“Venci e agora minha barba e meus cabelos são um símbolo de liberdade”, Afonsinho.
(O Estado de São Paulo, 16 de fevereiro de 1972)
Vive-se um tempo onde craques e pernas-de-pau se importam mais com a aparência do que o hilário personagem Zé Bonitinho. Dentre brincos, munhequeiras, cordões e vestimentas, são os cabelos modernos que mais chamam a atenção. Tem moicano, de trancinhas coloridas ou não, rastafári, com desenhos, com nomes, com escudo do clube, à la Cascão e até aqueles impossíveis de explicar com poucas palavras. Mas houve uma época onde uma simples barba e o cabelo comprido se transformaram em símbolos de liberdade, de vitória contra um sistema que se propunha a controlar todos os passos dos jogadores, dentro e fora das quatro linhas.
A partir da segunda metade da década de 60, mais pontualmente após a Seleção Brasileira ter sido eliminada na 1ª fase da Copa do Mundo de 1966, teve início uma revolução no futebol verde-amarelo. Em síntese, força e resistência físicas, organização tática, ocupação de espaços, jogador-peça, time-máquina, objetividade e coletividade se tornaram palavras-chave no vocabulário do nosso jogo. Muitos possuem a ideia de que a Seleção Tricampeã do Mundo em 1970 era pura arte, mas basta contar que um relatório da Organização Mundial de Saúde considerou a equipe brasileira a mais bem preparada fisicamente de todo o torneio e que o zagueiro Brito foi eleito o atleta de melhor preparo físico da competição para vermos que os brasileiros tinham algo mais além do futebol genial.
Um pouco mais de aprofundamento e a lembrança de que o país vivia uma ditadura militar e que não eram raros integrantes do exército nas instituições do futebol – vide o Capitão Cláudio Coutinho, preparador físico da Seleção de 70 – torna mais alcançável o comportamento dos jogadores como soldados e dos times como exércitos, com regras e organização. Mas esta militarização não se restringiu ao jogo em si. Os dirigentes e treinadores dos clubes nacionais exigiam comportamento impecável dos seus comandados fora dos gramados. A disciplina militar e a disciplina esportiva se tornavam, então, sinônimos.
Foi neste contexto que um nome se ergueu contra tamanho controle: Afonsinho. Contratado pelo Botafogo junto ao XV de Jaú, Afonsinho foi Bicampeão Carioca em 1967 e 1968 ao lado de craques como Gérson, Jairzinho, Roberto Miranda e Paulo Cezar Caju. Mas não era titular absoluto, e isto o chateava. Bastante.
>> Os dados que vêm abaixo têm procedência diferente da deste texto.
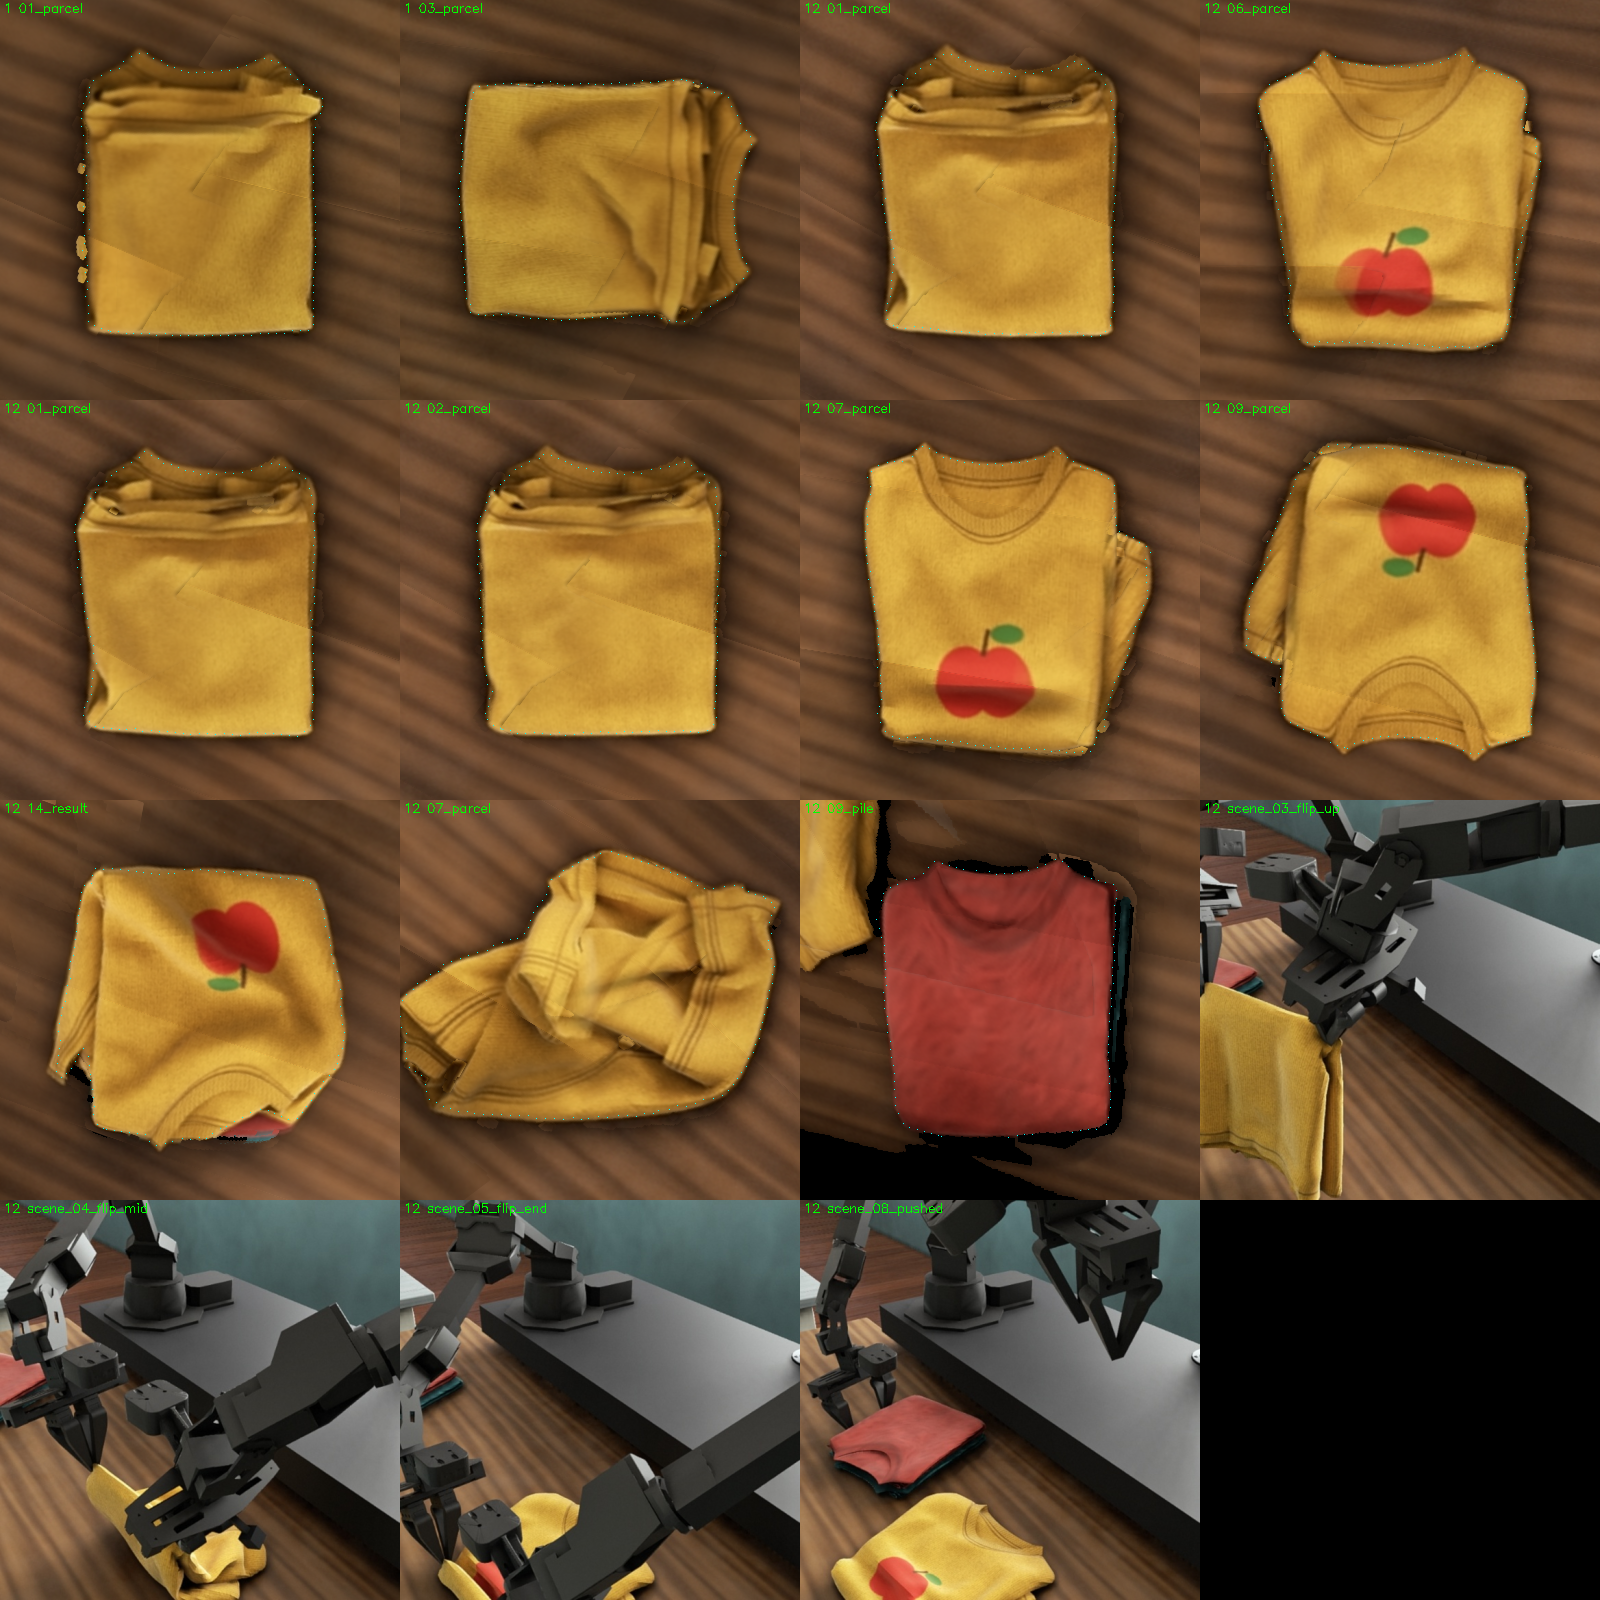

A ponto de se desentender com o treinador Zagallo em um torneio no México e acabar emprestado ao Olaria. Pelo Alvianil da Bariri, em excursão ao Oriente Médio e Extremo Oriente, um novo desentendimento, desta vez com um diretor do clube, acabou com o desligamento de Afonsinho da delegação. Ao invés de retornar direto para o Brasil, o craque passou um período na França, longe do futebol, e vivenciou de perto todo o momento de contestação social, cultural e política que o país vivia.
De volta ao Brasil e ao Botafogo, Afonsinho ostentava uma barba nascente e cabelos que começavam a se alongar. O treinador, Zagallo, e o diretor Xisto Toniato não gostaram da nova aparência do habilidoso meia, que não aceitava a influência dos disciplinadores em sua vida. Sem meias palavras, a situação se tornou a seguinte: ou Afonsinho raspava a barba e cortava o cabelo ou não jogaria no Botafogo. E como na época vigorava a Lei do Passe, ou seja, o jogador tinha seu passe preso ao clube, que poderia vendê-lo, emprestá-lo ou “prendê-lo” a seu bem querer, não seria exagero dizer que a carreira de Afonsinho esteve prestes a terminar.
Porém, o jogador foi à luta pelos seus direitos e, após verdadeiras batalhas jurídicas, conquistou o Passe Livre. Virou bom exemplo para os que não aceitavam o controle dos clubes sobre suas vidas e péssimo exemplo para os que ganhavam dinheiro e poder com o sistema de dominação sobre os jogadores. Entrou para a história do futebol brasileiro como um ícone de rebeldia. E de liberdade.
Referências
Afonsinho e Edmundo – A rebeldia no futebol brasileiro. Autor: José Paulo Florenzano. Editora Musa.